It’s been a fabulous century already for the Data Science industry with a majority of startups growing by innovating and selling Artificial Intelligence products.
While most of these startups are mostly selling AI software and solutions, there are a handful of others who are doing a coveted job, at least on the research, development, and manufacturing are concerned.
Let’s discover the underlying science and market forces driving the Artificial Intelligence Hardware industry in 2020-2029.
AI hardware: Integrated Processors/ Semiconductors
AI hardware is used today in PCs, virtual machines (VMs), mobile phones, gaming consoles, and everything that you can define under the Internet of Things or connected devices.
Digital architecture and automated networking systems need faster processes to make sense of all the AI algorithms. AI semiconductors are specifically created to ‘think’ about themselves and run on unsupervised cognitive intelligence.
The story of the semiconductor industry with AI at the core is very different from what it was for the linear computing models of the 90s or before.
Tools in AI Semiconductor family
Integrated Solutions such as simulation consoles, voice recognition sensors, vision control and capturing, camera sensors, drone automation, robotic arms, and fiber optics cables.
Very much connected to the processor family of hardware, AI accelerators are a special category of hardware machines that accelerate the adoption and application of AI operations.
These are mostly systems within AI frameworks that coordinate simultaneous computing and storage operations to optimize the interface between input and output.

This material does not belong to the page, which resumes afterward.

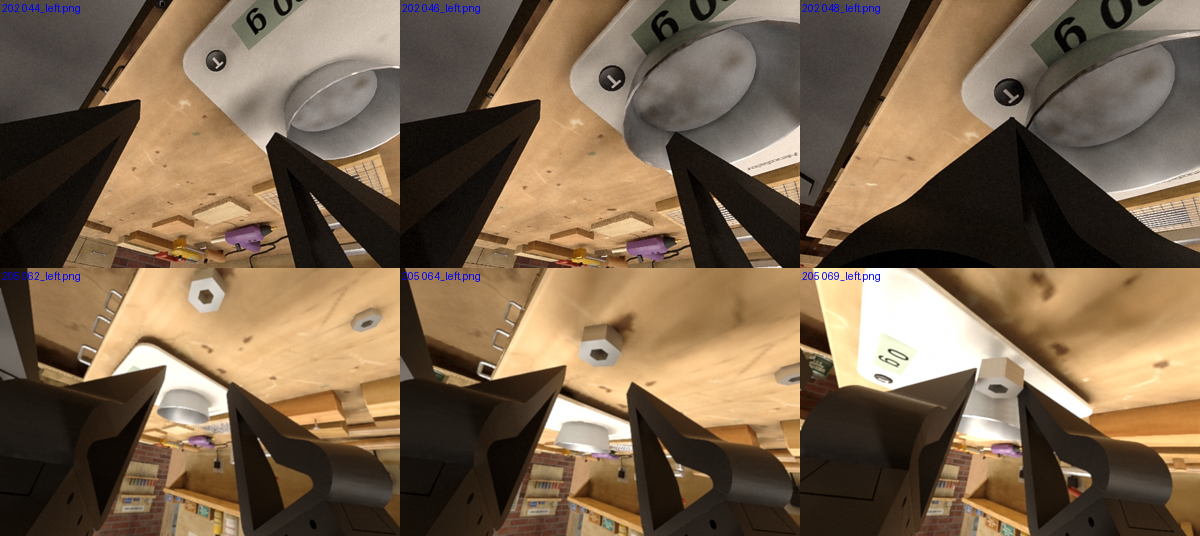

Top AI accelerator tools include-
- Logic devices– CPU, GPU, and ASIC
- FPGA– developed in the middle 90s, Field Programmable Gate Array-based AI accelerators are the powerhouse driving machine learning and deep learning with programmable circuits.
- Memory and Storage
- Supercomputers, like IBM Summit and IBM Sierra.
- AR VR, like Oculus, Samsung Gear SM-R322, Live Planet, Nintendo Labo VR, and so on.
On-Chip AI Memory Hardware
In the third decade of the 21st century, AI applications can’t be bogged down by the persistent challenges in low-speed CPU, delimited Processing performance, and so on.
The solution to all these lies with the high-performance in-chip AI memory tools that are able to accurately predict and tune memory systems to deliver performance and bandwidth based on the output required.
AI edge chips are dominating every innovation coming to the center of the Hybrid Storage ecosystem. AI chips are advanced processors that are expensive to manufacture and difficult to train. These are classified as follows:
- SRAM: Static Random Access Memory
- DRAM: Dynamic Random Access Memory
With new silicon and system engineering shaping the AI hardware industry, it’s a great time to chase down the best Artificial Intelligence Course and build the future-ready AI systems with Flex Logix, IBM, NVIDIA, BrainChip, Syntiant, Ambient and so on.
Without the right hardware, none of the present AI projects would make any sense. AI hardware is much bigger, more complex, and more exciting than the software and Cloud-based industry which also remains the biggest marketplace.
It’s a multi-billion dollar economy after all!